Хотя, возможно, это было всего лишь демонстрацией ее безмерного эгоизма, придуманной ею болезнью, комедией, которую она разыгрывала для себя самой и окружающих. По аллеям вокруг Виндзорского или Букингемского дворцов она прогуливалась исключительно в карете, запряженной пони или осликом, но в 1890 году в Бальморале еще танцевала кадриль со своим внуком Эдци, наследником британской короны. «Я прекрасно с этим справилась», — с гордостью записала она в дневнике тем же вечером.
Главное же — ей удалось вновь обрести душевный покой, оправиться от потери Альберта, «ее дорогого ангела», после смерти которого она, чтобы уснуть, крепко прижимала к себе его халат. В газетах появились фотографии, на которых она улыбалась, что было совершенно немыслимым еще несколько лет назад. В одной из своих критических статей, посвященных театру, Бернард Шоу — социалист, между прочим — не поскупился на похвалы в ее адрес: «Вы только подумайте о той юной девушке, какой она была семьдесят лет назад: семья, наставники, церковь, слуги и вообще все вокруг только и делали, что систематически и самозабвенно лгали ей... Каждый из портретов “королевы-девочки” образца 1837 года из тех, что можно видеть во всех витринах, в 1897 году должен вызывать у этой же самой королевы желание выскочить из своей кареты, чтобы написать под ним: прошу вас, помните, что сегодня любая машинистка с зарплатой в восемьдесят шиллингов в неделю в десять раз более образованна и сведуща в жизни, чем та несчастная в момент, когда на ее голову свалилась корона и когда ей пришлось править страной, полагаясь лишь на свой природный ум. Поверьте мне, невозможно прожить семьдесят восемь лет, не узнав того, о чем королевы никогда не говорят в мелодрамах, разыгрываемых на подмостках театра “Адельфи”».

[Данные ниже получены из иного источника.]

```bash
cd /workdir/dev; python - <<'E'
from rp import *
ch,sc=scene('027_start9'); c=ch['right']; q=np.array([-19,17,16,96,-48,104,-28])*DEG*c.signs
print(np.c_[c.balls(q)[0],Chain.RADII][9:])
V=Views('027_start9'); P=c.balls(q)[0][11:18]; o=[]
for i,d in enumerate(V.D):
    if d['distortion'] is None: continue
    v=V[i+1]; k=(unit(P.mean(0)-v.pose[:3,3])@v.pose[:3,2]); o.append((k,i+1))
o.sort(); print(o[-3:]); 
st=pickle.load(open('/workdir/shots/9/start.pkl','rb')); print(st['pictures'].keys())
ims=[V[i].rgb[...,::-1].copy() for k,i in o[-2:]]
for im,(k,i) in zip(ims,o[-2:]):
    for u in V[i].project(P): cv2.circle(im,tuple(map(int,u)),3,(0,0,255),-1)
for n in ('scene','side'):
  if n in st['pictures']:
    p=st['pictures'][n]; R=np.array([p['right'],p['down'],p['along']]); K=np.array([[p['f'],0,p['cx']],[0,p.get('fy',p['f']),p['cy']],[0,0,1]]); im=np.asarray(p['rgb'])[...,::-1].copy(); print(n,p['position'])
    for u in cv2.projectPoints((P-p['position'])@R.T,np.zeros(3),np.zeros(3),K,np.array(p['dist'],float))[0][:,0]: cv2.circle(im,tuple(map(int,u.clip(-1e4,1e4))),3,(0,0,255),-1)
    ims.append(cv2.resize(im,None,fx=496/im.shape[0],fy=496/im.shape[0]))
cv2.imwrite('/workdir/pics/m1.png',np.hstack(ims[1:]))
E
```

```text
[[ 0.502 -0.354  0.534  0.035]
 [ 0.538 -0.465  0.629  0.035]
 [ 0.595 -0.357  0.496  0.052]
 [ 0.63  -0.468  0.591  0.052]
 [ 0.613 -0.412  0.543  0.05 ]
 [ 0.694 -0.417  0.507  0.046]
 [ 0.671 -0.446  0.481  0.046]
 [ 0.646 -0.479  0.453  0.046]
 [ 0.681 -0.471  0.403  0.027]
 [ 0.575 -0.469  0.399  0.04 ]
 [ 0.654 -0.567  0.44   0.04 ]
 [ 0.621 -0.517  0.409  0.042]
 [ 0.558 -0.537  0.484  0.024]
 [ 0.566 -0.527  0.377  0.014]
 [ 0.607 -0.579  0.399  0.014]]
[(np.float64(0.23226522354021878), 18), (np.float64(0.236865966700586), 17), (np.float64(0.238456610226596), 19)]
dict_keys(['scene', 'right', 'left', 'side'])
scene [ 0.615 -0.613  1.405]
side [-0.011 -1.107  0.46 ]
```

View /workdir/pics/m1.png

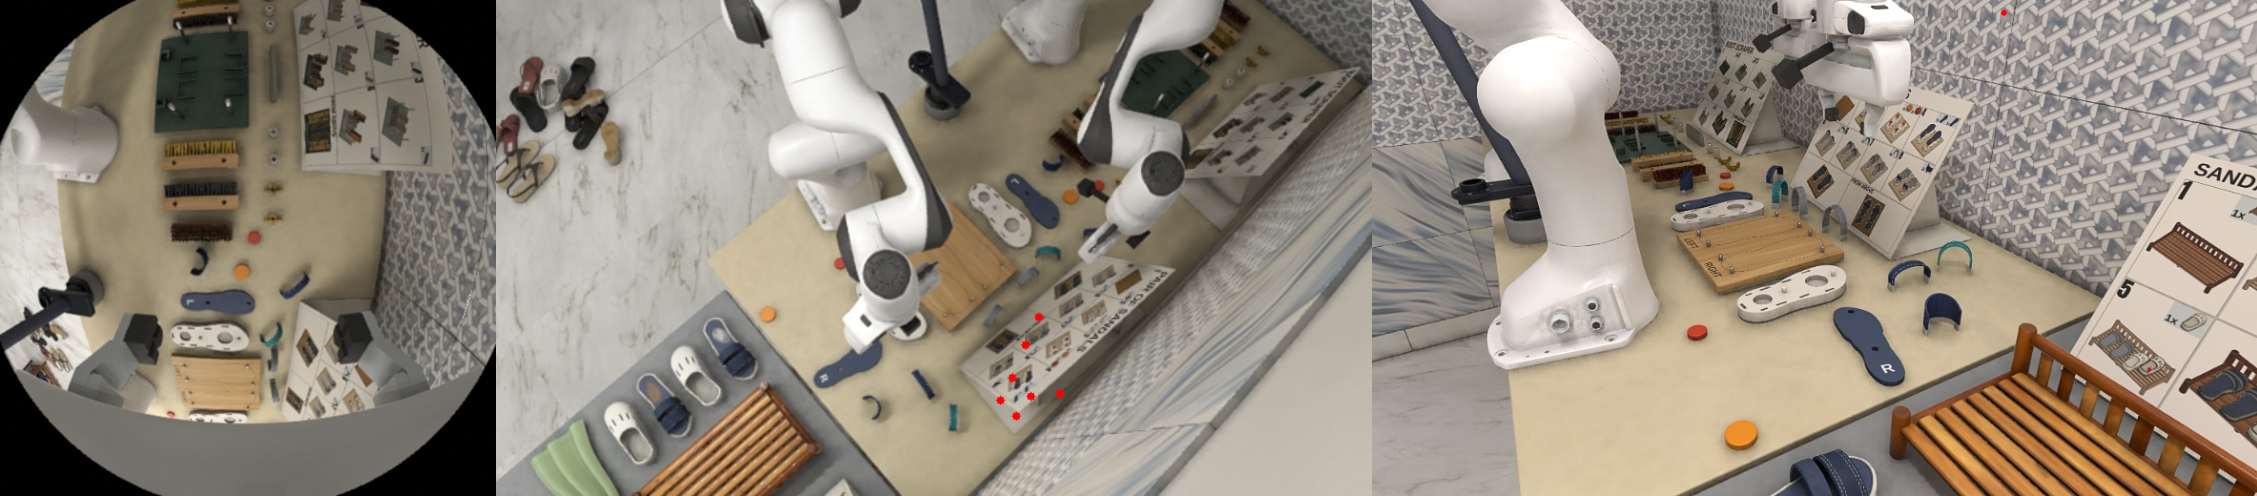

Когда королевская карета возвращалась в Букингемский дворец, какой-то человек прямо перед ней упал с дерева — и это был единственный несчастный случай, произошедший в этот знаменательный день. В преддверии его королева не раз писала своему министру внутренних дел. Она опасалась, как бы во время праздничных мероприятий не произошло несчастья вроде давки в Москве, случившейся во время коронации Алике и Николая II, когда затоптали три тысячи русских [4], или вроде недавнего пожара на благотворительной ярмарке в Париже, где заживо сгорело двести человек.